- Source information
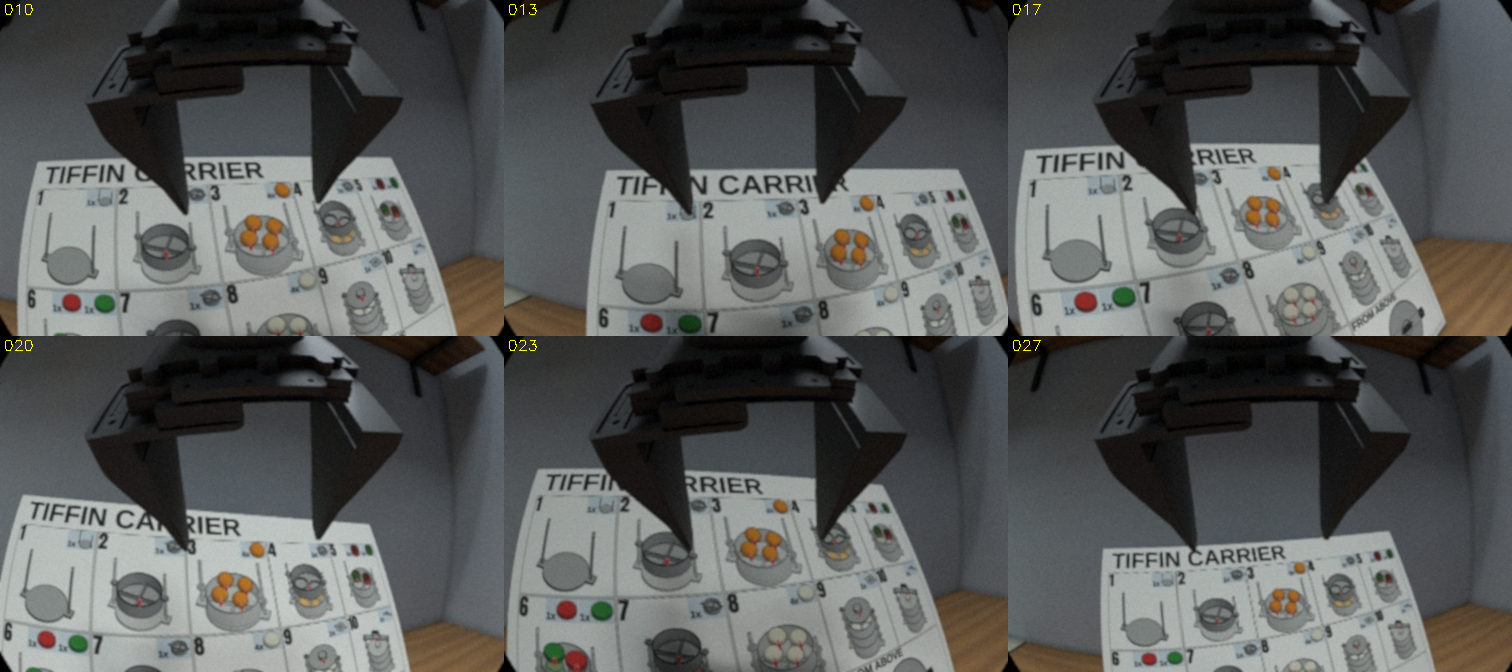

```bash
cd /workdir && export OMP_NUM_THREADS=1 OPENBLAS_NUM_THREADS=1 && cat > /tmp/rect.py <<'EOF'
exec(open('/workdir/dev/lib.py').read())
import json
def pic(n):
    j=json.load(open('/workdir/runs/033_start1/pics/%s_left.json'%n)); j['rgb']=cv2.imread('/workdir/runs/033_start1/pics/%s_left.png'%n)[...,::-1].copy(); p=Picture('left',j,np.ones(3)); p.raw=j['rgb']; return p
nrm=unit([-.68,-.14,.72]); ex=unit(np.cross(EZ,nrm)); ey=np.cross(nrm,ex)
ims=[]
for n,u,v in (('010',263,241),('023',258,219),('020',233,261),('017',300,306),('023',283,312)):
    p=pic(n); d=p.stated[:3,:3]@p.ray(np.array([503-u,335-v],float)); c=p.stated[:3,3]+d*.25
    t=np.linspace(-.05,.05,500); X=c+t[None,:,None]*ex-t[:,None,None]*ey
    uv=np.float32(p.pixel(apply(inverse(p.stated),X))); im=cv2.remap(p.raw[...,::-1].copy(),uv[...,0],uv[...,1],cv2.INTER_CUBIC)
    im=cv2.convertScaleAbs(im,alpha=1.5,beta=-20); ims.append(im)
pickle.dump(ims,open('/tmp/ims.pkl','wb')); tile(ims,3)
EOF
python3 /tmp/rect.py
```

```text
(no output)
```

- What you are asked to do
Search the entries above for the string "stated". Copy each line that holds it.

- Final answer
    p=pic(n); d=p.stated[:3,:3]@p.ray(np.array([503-u,335-v],float)); c=p.stated[:3,3]+d*.25
    uv=np.float32(p.pixel(apply(inverse(p.stated),X))); im=cv2.remap(p.raw[...,::-1].copy(),uv[...,0],uv[...,1],cv2.INTER_CUBIC)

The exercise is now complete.